Tout comme dans l’entreprise, l’employeur doit aussi respecter les limites légales de la surveillance dans le cadre du télétravail. Elles découlent, d’une part, de l’art. 26 de l’ordonnance 3 sur la LTr; cette disposition interdit le strict contrôle du comportement des travailleurs et n’autorise la surveillance pour d’autres raisons que dans la mesure où elle ne nuit pas à leur santé. D’autre part, l’article  328b CO restreint le traitement possible des données des employé-e-s par l’employeur (lors d’une surveillance, des données personnelles des employé-e-s sont automatiquement traitées). De plus, l’art. 328b CO renvoie à la loi sur la protection des données (LPD) et par conséquent à des principes fondamentaux liés au traitement des données, tels que la transparence, la finalité, la sécurité des données et la    proportionnalité. En principe, toutes ces règles ne s’opposent pas à l’utilisation de systèmes d’analyse. Mais de tels instruments ne sont permis que dans la mesure où les limites évoquées destinées à la protection de la personnalité sont respectées.   

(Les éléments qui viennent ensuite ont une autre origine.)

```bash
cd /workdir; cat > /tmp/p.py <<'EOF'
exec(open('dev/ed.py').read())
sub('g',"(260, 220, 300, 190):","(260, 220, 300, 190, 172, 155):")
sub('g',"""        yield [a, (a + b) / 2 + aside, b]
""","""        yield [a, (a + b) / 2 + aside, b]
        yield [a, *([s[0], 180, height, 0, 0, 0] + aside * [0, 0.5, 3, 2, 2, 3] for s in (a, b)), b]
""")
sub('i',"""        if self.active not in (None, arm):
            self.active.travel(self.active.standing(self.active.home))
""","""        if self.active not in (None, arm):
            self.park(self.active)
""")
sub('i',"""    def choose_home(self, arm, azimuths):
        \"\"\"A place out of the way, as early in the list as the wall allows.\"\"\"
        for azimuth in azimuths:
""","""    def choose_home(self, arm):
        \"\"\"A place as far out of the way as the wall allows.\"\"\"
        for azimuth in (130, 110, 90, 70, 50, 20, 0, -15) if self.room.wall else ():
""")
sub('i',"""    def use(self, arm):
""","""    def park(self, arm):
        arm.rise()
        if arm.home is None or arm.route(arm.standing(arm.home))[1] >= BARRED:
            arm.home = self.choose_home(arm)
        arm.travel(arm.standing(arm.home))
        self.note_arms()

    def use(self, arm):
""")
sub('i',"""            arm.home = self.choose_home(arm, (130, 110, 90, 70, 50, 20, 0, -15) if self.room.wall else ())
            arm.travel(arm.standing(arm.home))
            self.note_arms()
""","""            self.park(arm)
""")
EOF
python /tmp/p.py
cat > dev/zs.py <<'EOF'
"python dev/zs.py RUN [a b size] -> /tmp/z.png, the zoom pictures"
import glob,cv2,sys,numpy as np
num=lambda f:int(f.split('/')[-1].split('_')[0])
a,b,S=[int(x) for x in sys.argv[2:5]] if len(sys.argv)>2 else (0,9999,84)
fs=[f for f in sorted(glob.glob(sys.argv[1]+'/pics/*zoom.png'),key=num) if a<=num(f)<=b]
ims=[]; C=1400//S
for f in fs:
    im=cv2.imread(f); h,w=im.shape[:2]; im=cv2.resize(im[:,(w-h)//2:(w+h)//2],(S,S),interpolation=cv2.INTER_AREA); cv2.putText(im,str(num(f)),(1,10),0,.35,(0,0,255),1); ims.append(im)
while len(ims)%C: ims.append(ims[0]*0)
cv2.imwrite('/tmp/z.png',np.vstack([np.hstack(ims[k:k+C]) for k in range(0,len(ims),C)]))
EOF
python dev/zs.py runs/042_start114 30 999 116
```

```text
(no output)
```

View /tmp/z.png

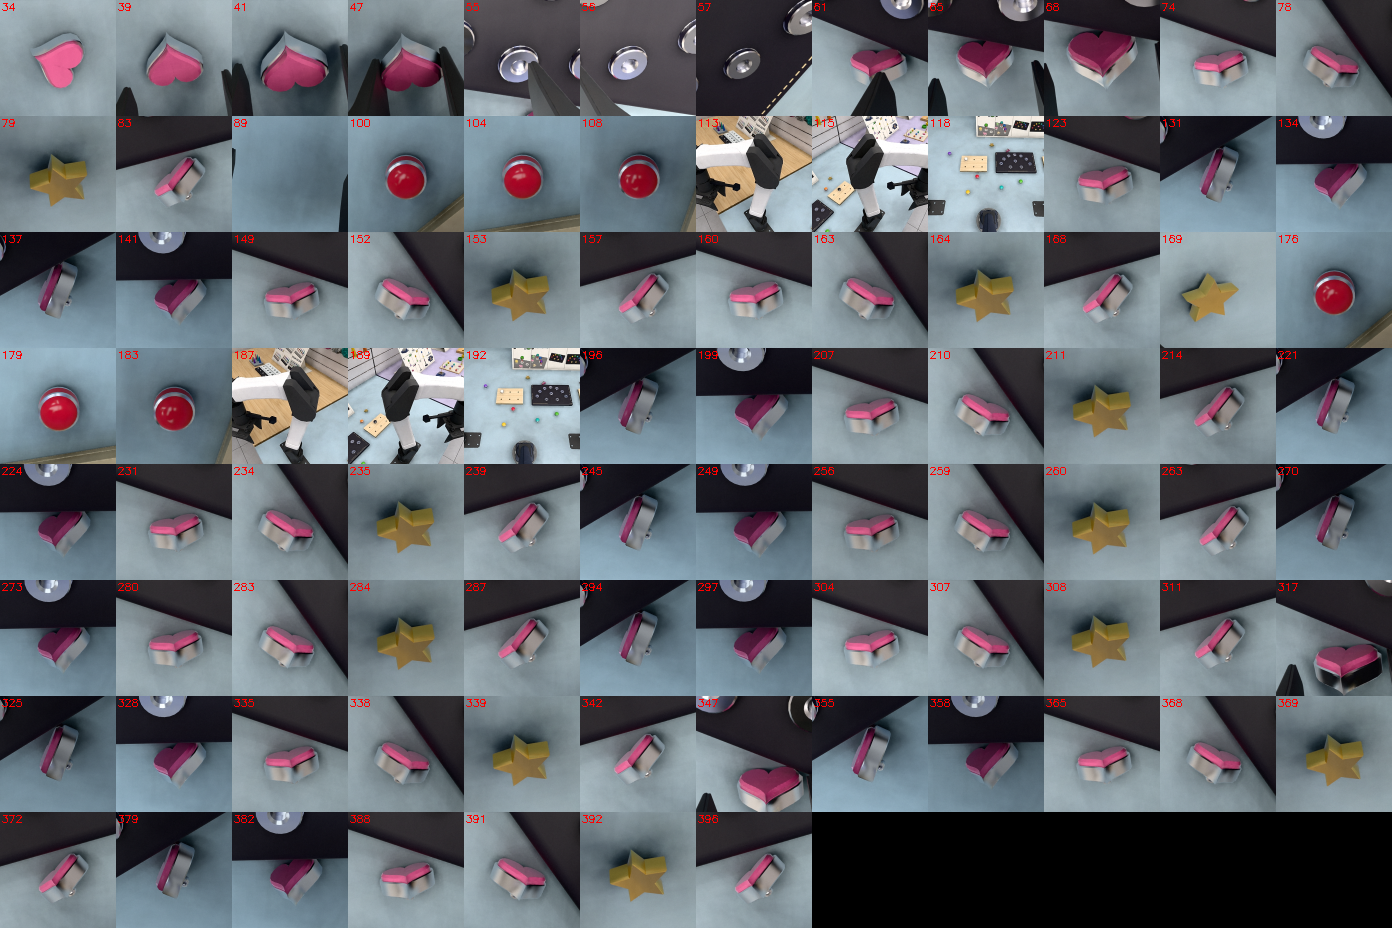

6. Syndicats et conventions collectives de travail 

Quelles sont les lacunes qui existent dans la loi? Qu’est-ce qui doit être réglé par les partenaires sociaux dans les conventions collectives de travail ou les règlements? 

Un droit, au minimum partiel, au télétravail pourrait et devrait faire l’objet d’une réglementation dans une CCT; toute concrétisation au niveau de l’entreprise est judicieuse. 

Les réglementations du Code des obligations relatives à la prise en charge des coûts requièrent elles aussi une concrétisation supplémentaire, qui peut très bien s’opérer dans le cadre d’une CCT. Des solutions de partenariat social permettent de résoudre les difficultés liées au télétravail. On pense à l’isolement social et à la séparation nécessaire que nous avons évoquée entre le travail et les loisirs ou la famille. Les questions concernant la surveillance autorisée et la protection de la santé peuvent aussi être traitées au niveau des CCT. 

Comment peut-on garantir le droit à l’information des syndicats dans le cadre du télétravail? 

Selon le Tribunal fédéral, les syndicats ont un droit d’accès à l’entreprise conformément au droit public et à () la jurisprudence. Si une grande partie des effectifs travaillent en permanence ou souvent à domicile, un tel accès doit être garanti par un canal virtuel, par exemple via des réunions régulières d’information en ligne et par un droit à disposer de «panneaux d’affichage» électroniques à des fins de promotion.  

7. Représentations du personnel et participation 

Comment s’assurer que les employé-e-s qui travaillent à domicile ne soient pas écartés de la participation dans l’entreprise? 

Les organes de participation de l’entreprise peuvent et doivent également être actifs à distance. Des élections pour la composition des organes peuvent également être organisées par le biais de plateformes pertinentes. 

Les représentations du personnel doivent-elles être impliquées dans l’aménagement du télétravail? 

En tout cas, les modèles de télétravail fonctionnent au mieux lorsque les principales personnes concernées sont impliquées dans la prise de décisions. 

8. Télétravail de l’étranger

La question préalable est la suivante: qu’est-ce qui a été convenu avec l’employeur, respectivement quelles sont les directives émises? Si le télétravail est autorisé dans ce contexte, alors rien ne s’y oppose du point de vue du droit du travail. En revanche, des questions délicates se posent en termes d’assurances sociales et d’impôts. 

Merci beaucoup pour cette interview.